Global Well-posedness of the 3D Primitive Equations with Only Horizontal Viscosity and Diffusion

TL;DR

This paper proves the global existence and uniqueness of strong solutions for the 3D primitive equations modeling oceanic and atmospheric dynamics, even with only horizontal viscosity and diffusion, using advanced mathematical inequalities.

Contribution

It establishes the global well-posedness of strong solutions for the 3D primitive equations with minimal horizontal viscosity and diffusion, extending previous results.

Findings

Global well-posedness for initial data in H^2

Use of logarithmic Sobolev embedding inequality

Application of a system Gronwall inequality

Abstract

In this paper, we consider the initial-boundary value problem of the 3D primitive equations for planetary oceanic and atmospheric dynamics with only horizontal eddy viscosity in the horizontal momentum equations and only horizontal diffusion in the temperature equation.
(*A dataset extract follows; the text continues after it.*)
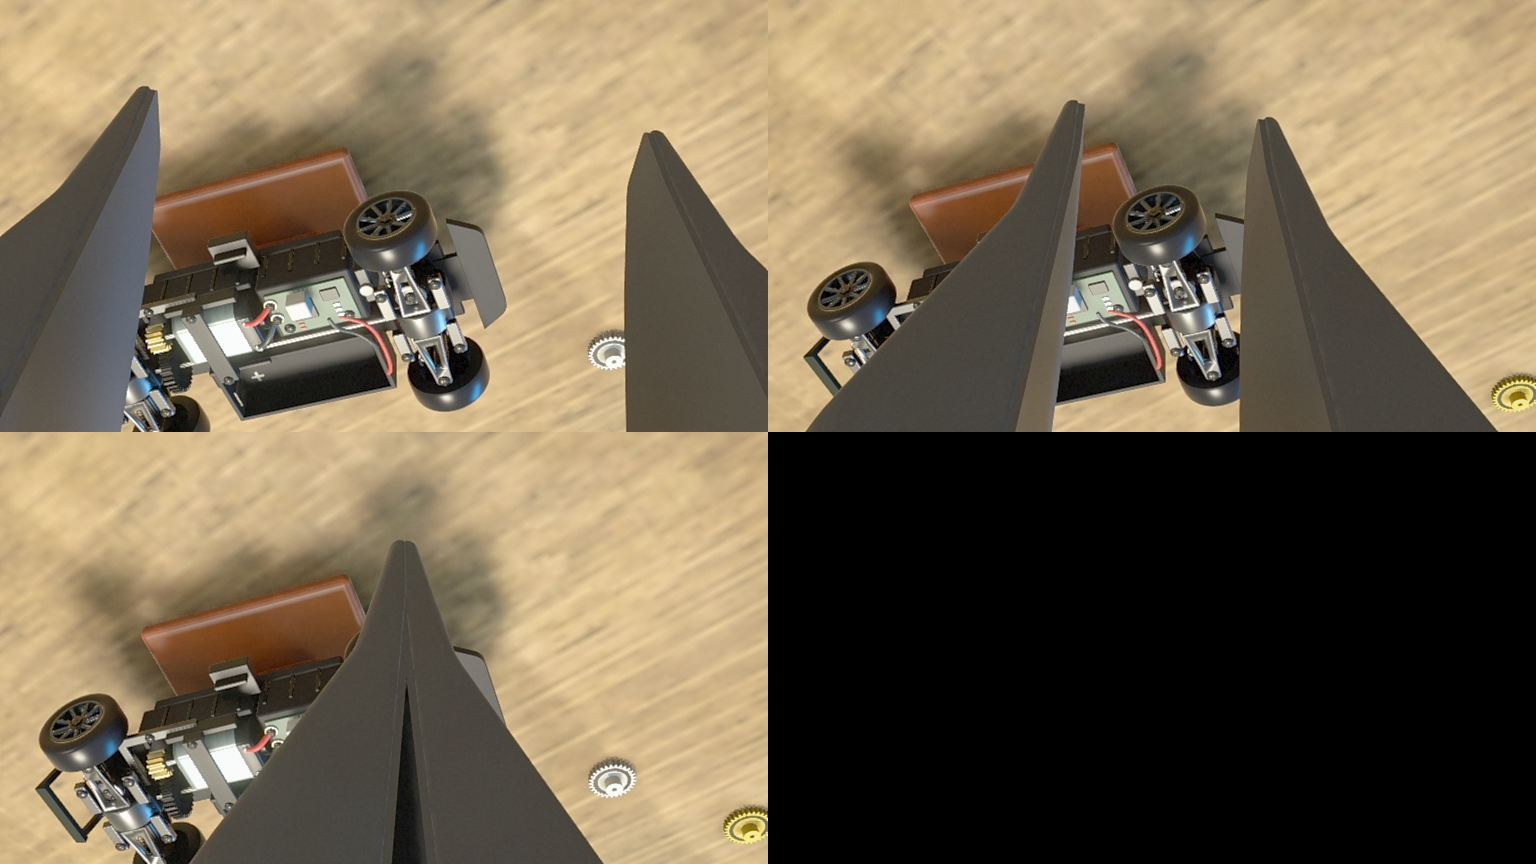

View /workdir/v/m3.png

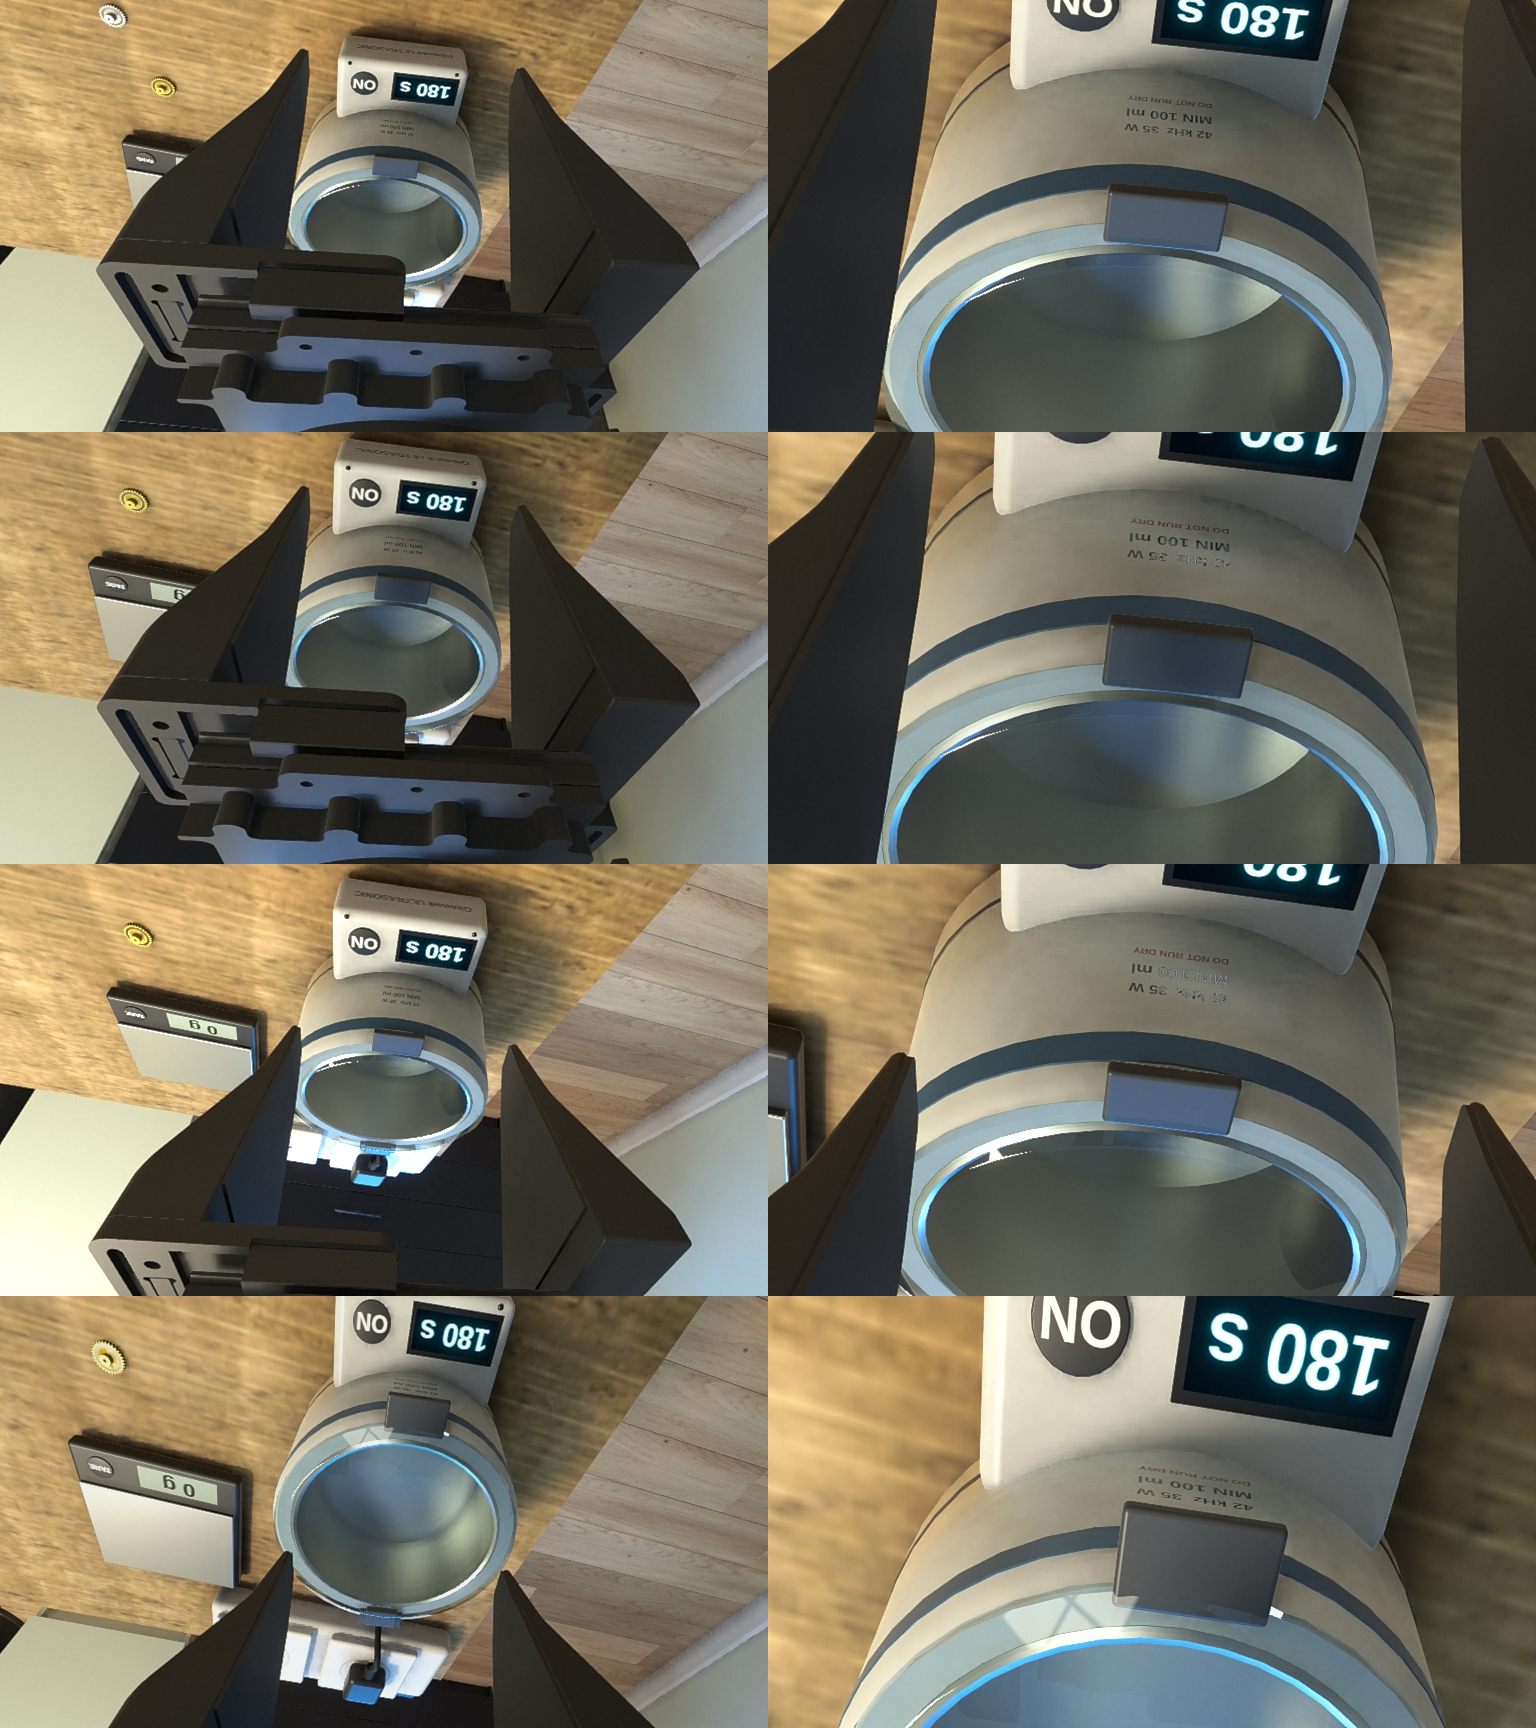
Global well-posedness of strong solution is established for any $H^2$ initial data. An $N$-dimensional logarithmic Sobolev embedding inequality, which bounds the $L^\infty$ norm in terms of the $L^q$ norms up to a logarithm of the $L^p$-norm, for $p>N$, of the first order derivatives, and a system version of the classic Gronwall inequality are exploited to establish the required a priori $H^2$ estimates for the global regularity.